Au secours, les caisses du Makhzen sont vides !
Morocco makes rare move on soft wheat subsidies
RABAT, Sept 27 (Reuters) – Cash-strapped Morocco on Thursday announced a rare cut in a subsidy it pays millers for imported soft wheat in a new sign authorities are discreetly testing the waters as they gradually reform a costly subsidy system.
The move may pit industry operators and authorities on whether the 15 percent reduction in the subsidy would mean raising the price of bread, a sensitive issue in the north African country, where protests over unemployment and poverty are common.
It may also cool local industry operators appetite for imports, after authorities announced last week the suspension of custom duties on soft wheat imports during the fourth quarter to ensure regular supplies to the domestic market.
Instead of 100 percent, the government will pay 85 percent of any excess between its reference 2,600 dirhams ($300) price for soft wheat and the price of soft wheat imported between Oct 1 and end-December, state grains authority ONICL said in a circular published on its website.
[Full text of the circular in French http://www.onicl.org.ma/doc/Cir_Rest-Imp-oct-d%C3%A9c2012.PDF ]
Morocco’s fiscal and current account deficits surged last year to their highest levels in many years and analysts are worried about Rabat’s ability to quickly reverse the trend.
Authorities have promised to start reducing spending on subsidies, costs of which amounted to roughly the budget deficit last year, but indicated the process may take until 2016.
Subsidies for soft wheat however amounted in 2011 to less than 7 percent the total subsidy spending.
« Who will pay the deducted 15 percent? Santa Claus? » fumed this Casablanca-based trader. « Millers are the targets of this measure and it will not take them too long to cry foul and threaten of raising bread prices, » he added.
The circular specified that the subsidy reduction was limited to the fourth quarter of this year. Government officials could not be reached to establish whether this step falls under the ongoing subsidy reform.
Bad weather slashed Morocco’s soft wheat harvest to 2.74 million tonnes from 4.1 million tonnes a year earlier. Based on demand of 7.1 million tonnes last year, Morocco will need to import in excess of 4.3 million tonnes of soft wheat to fill the shortfall, excluding stock variations.

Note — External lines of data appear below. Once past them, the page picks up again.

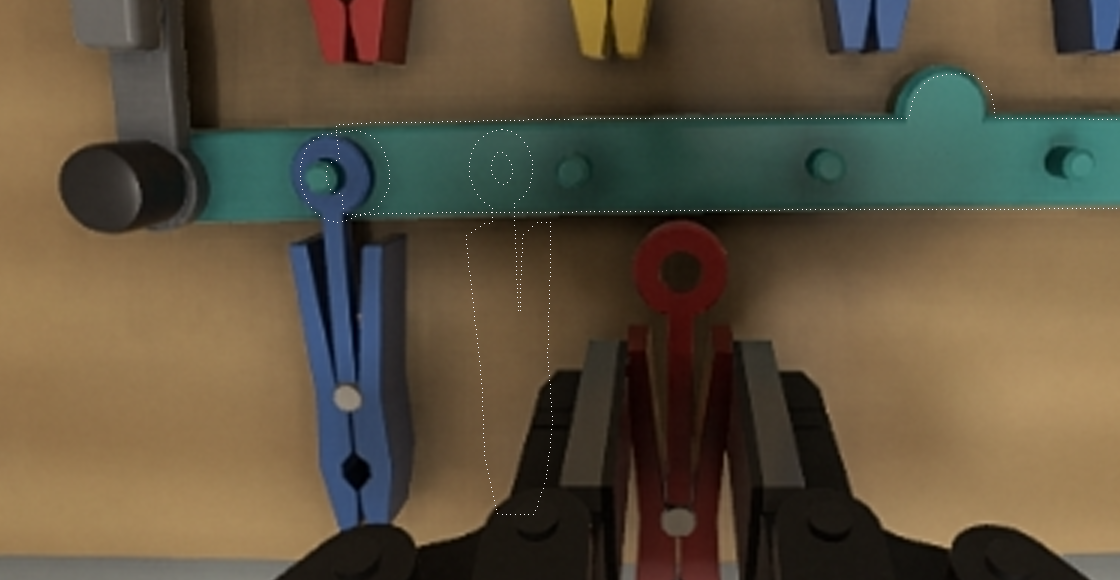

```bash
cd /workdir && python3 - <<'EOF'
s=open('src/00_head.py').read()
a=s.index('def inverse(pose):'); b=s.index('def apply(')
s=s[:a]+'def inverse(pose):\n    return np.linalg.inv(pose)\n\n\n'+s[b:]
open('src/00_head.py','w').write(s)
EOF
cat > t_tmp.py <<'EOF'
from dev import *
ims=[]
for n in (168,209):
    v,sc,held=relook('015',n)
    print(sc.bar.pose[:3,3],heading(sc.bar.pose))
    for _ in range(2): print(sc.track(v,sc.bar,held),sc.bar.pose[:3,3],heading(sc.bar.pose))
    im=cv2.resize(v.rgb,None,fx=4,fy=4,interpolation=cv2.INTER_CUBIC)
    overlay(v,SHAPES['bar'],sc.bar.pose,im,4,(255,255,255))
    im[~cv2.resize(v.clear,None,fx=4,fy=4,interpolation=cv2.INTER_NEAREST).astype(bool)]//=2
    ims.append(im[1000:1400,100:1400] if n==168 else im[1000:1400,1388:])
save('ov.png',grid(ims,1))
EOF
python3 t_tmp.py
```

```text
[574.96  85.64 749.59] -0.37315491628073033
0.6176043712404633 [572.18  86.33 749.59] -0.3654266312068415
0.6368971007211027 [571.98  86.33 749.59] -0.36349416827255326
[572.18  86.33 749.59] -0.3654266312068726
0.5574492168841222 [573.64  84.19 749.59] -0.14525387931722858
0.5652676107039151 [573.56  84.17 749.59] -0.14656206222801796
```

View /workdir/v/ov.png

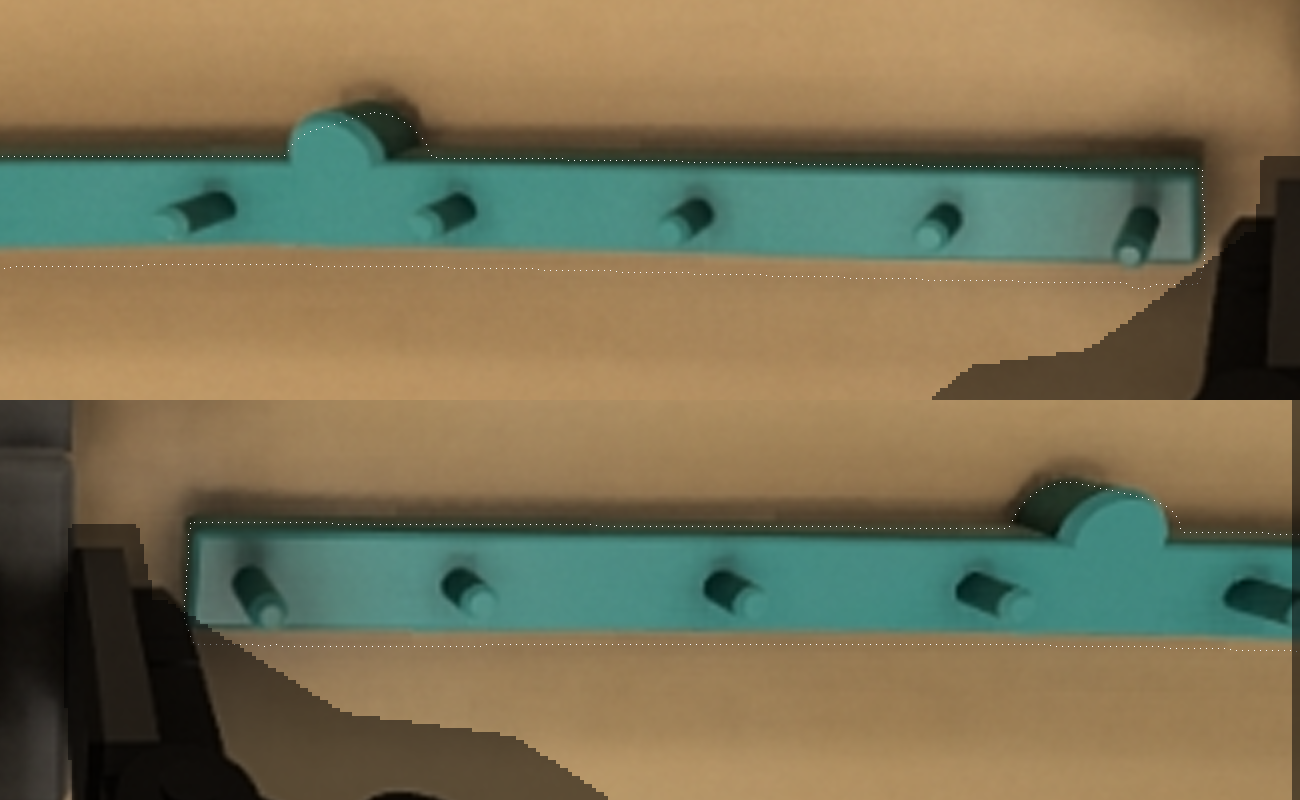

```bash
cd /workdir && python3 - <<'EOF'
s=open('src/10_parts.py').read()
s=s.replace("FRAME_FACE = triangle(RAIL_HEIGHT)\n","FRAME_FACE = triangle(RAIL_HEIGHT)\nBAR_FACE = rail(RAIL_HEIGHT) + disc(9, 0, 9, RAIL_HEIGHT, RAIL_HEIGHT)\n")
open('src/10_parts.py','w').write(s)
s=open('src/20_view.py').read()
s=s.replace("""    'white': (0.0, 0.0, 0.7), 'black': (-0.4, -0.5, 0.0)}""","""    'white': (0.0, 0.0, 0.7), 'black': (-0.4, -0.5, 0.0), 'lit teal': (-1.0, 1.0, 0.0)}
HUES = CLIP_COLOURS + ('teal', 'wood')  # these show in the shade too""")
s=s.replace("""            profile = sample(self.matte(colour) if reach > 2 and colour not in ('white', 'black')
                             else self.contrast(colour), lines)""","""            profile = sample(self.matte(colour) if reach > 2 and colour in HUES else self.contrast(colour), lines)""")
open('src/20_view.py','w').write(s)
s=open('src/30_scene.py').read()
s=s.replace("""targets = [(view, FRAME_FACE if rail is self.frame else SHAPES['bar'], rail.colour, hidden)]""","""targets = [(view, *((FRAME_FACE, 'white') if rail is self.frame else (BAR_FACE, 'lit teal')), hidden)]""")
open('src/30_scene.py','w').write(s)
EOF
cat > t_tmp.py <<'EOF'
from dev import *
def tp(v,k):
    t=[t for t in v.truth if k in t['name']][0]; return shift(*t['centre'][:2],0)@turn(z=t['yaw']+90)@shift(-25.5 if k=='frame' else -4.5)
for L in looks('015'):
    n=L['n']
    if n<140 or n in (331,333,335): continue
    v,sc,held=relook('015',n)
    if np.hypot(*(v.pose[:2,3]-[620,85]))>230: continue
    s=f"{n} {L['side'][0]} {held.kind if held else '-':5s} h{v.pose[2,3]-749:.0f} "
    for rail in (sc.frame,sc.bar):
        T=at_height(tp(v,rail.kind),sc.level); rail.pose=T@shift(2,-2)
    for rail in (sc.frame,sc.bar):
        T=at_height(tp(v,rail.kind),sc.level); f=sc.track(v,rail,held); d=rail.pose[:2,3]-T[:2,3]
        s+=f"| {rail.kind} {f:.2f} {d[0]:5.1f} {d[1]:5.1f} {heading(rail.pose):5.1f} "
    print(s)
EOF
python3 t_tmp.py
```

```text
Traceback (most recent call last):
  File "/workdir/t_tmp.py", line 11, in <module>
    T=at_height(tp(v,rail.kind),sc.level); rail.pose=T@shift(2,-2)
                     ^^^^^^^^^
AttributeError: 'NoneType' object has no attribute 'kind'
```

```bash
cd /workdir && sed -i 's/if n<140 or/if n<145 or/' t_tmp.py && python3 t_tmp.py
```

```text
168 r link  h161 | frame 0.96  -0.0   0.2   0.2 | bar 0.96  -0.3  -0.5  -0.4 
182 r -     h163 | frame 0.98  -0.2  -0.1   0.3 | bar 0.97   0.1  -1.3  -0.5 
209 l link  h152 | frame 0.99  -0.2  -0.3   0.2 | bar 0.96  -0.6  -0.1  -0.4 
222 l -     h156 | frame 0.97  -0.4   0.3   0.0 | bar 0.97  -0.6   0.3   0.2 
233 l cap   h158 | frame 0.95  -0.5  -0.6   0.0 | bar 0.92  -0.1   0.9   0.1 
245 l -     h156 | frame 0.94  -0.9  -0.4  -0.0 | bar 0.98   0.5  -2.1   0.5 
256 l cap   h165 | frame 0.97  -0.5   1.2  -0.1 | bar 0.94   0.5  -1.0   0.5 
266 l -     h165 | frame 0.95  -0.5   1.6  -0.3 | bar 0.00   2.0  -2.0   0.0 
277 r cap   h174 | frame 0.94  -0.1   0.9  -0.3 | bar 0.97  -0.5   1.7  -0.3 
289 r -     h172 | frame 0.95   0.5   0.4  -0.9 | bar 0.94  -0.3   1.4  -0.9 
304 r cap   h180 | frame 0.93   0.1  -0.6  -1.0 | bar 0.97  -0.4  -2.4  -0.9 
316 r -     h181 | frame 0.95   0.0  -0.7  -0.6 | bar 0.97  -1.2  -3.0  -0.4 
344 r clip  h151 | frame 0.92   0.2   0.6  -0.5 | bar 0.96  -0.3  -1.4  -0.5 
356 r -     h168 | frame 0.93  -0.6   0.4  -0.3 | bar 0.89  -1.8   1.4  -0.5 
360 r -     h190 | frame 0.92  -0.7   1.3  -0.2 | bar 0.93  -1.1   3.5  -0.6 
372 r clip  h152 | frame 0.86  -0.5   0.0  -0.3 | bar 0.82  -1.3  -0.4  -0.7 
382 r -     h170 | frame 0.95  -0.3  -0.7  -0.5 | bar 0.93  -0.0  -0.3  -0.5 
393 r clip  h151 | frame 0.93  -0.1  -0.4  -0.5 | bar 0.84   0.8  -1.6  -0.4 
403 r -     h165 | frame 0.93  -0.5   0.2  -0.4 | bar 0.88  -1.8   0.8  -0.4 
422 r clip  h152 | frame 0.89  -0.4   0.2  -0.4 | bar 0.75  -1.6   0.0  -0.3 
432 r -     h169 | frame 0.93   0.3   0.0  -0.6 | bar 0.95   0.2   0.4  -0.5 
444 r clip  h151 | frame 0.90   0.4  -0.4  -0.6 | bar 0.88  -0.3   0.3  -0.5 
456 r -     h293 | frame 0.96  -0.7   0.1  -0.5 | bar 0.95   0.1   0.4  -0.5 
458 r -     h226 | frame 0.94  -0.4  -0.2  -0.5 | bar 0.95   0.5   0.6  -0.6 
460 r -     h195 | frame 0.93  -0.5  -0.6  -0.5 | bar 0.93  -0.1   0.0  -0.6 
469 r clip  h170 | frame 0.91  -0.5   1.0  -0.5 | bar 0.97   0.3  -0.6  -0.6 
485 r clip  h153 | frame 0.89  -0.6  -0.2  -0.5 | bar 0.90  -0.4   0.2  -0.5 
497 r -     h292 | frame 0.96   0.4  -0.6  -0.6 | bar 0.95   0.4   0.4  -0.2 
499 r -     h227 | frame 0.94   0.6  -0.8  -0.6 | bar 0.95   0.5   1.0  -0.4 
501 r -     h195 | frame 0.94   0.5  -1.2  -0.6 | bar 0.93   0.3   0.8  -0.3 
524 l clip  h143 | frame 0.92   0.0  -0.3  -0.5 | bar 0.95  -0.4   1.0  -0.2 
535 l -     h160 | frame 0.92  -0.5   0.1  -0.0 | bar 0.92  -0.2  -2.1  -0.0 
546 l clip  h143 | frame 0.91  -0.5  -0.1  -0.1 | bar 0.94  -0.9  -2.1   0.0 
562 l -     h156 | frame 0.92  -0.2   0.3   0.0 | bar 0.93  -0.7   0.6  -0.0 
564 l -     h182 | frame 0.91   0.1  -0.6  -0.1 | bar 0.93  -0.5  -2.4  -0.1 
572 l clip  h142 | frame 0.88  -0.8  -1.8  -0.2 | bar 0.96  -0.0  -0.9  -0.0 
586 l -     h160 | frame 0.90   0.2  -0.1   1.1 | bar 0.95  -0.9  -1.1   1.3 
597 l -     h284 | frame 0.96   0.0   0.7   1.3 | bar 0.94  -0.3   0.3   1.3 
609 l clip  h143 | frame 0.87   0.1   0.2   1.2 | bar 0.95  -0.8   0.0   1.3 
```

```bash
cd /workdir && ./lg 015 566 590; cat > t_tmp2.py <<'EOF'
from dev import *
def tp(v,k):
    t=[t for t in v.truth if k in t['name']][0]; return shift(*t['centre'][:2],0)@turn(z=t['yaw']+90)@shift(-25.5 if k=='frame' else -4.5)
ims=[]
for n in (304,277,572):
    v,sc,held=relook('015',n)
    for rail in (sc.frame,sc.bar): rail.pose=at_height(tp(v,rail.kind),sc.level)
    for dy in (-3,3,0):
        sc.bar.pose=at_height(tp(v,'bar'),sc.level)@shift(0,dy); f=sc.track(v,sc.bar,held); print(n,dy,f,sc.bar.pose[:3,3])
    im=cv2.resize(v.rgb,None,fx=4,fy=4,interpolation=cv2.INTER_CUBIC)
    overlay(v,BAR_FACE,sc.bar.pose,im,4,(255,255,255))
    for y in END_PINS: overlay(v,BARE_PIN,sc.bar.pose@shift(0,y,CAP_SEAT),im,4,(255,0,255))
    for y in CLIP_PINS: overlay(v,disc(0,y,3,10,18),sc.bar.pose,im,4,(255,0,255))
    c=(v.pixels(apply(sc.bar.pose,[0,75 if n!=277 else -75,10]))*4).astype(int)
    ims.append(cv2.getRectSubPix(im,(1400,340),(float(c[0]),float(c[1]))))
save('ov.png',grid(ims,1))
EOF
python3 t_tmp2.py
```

The rise in import needs comes at a bad time for the $95 billion economy whose fortunes are closely tied to the euro zone. The debt turmoil there has hit Morocco’s tourism revenues, remittances from workers abroad and foreign investments this year, reducing hard currency reserves to barely four months of import needs, their lowest in a decade.
Rabat, whose dirham currency is not fully convertible, sought in August help from the International Monetary Fund (IMF) which granted it a $6-billion-plus liquidity line to draw on in need, which represents two months of import needs.
The agriculture ministry said soft wheat stocks should stand at 1.3 million tonnes by end-September, which — considering monthly milling needs of 400,000-450,000 tonnes — can cover three months of national needs.
« Soft wheat is available although the stocks have been declining one month after another, » said a Casablanca-based miller. « The problem lies in stocks of national subsidized flour which are currently low, very low, » he added.
Earlier this year, the state’s National Competetiveness Council said the subsidy system for wheat was ruled by an « overly complex legal framework, gives rise to rentier and fraudulent situations, poorly target-oriented and gives little visibility for imports ».